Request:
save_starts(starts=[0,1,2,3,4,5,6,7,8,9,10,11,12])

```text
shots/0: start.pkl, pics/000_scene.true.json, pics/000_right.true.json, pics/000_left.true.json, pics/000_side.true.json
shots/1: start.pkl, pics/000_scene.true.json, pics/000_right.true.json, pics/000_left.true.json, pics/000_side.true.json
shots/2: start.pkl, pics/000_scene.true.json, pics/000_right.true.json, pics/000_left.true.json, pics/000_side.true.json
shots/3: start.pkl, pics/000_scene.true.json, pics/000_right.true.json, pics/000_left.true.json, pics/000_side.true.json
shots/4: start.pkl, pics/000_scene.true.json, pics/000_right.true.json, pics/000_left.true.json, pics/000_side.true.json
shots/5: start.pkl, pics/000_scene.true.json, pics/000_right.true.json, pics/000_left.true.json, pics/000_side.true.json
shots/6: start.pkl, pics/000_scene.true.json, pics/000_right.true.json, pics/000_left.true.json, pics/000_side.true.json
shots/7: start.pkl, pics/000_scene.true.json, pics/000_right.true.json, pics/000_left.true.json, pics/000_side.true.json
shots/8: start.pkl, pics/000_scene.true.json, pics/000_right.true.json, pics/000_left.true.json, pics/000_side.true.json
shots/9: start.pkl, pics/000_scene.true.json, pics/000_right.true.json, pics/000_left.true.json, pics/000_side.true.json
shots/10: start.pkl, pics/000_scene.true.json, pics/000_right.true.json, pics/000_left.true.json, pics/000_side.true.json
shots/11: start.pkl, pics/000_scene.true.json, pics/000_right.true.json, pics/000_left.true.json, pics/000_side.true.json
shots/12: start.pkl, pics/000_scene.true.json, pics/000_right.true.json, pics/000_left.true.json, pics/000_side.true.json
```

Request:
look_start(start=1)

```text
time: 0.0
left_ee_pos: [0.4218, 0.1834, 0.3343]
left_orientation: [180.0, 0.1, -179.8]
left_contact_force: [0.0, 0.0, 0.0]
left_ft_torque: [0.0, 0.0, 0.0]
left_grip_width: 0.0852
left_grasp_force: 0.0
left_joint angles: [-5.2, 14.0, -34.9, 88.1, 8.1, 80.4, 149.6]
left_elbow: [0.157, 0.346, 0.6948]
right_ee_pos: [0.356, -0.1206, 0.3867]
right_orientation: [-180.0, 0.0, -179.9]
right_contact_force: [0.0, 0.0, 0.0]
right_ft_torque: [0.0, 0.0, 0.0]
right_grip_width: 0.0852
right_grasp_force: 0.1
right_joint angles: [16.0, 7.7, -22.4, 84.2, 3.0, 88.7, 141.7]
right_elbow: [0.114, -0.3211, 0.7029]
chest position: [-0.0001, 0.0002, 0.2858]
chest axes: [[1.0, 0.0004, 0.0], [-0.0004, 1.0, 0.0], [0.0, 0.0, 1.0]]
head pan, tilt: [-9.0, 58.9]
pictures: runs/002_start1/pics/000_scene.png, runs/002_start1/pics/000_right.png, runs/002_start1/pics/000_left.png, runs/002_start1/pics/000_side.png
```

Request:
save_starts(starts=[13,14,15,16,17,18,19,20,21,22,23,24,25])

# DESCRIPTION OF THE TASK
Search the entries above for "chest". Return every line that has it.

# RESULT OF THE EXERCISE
chest position: [-0.0001, 0.0002, 0.2858]
chest axes: [[1.0, 0.0004, 0.0], [-0.0004, 1.0, 0.0], [0.0, 0.0, 1.0]]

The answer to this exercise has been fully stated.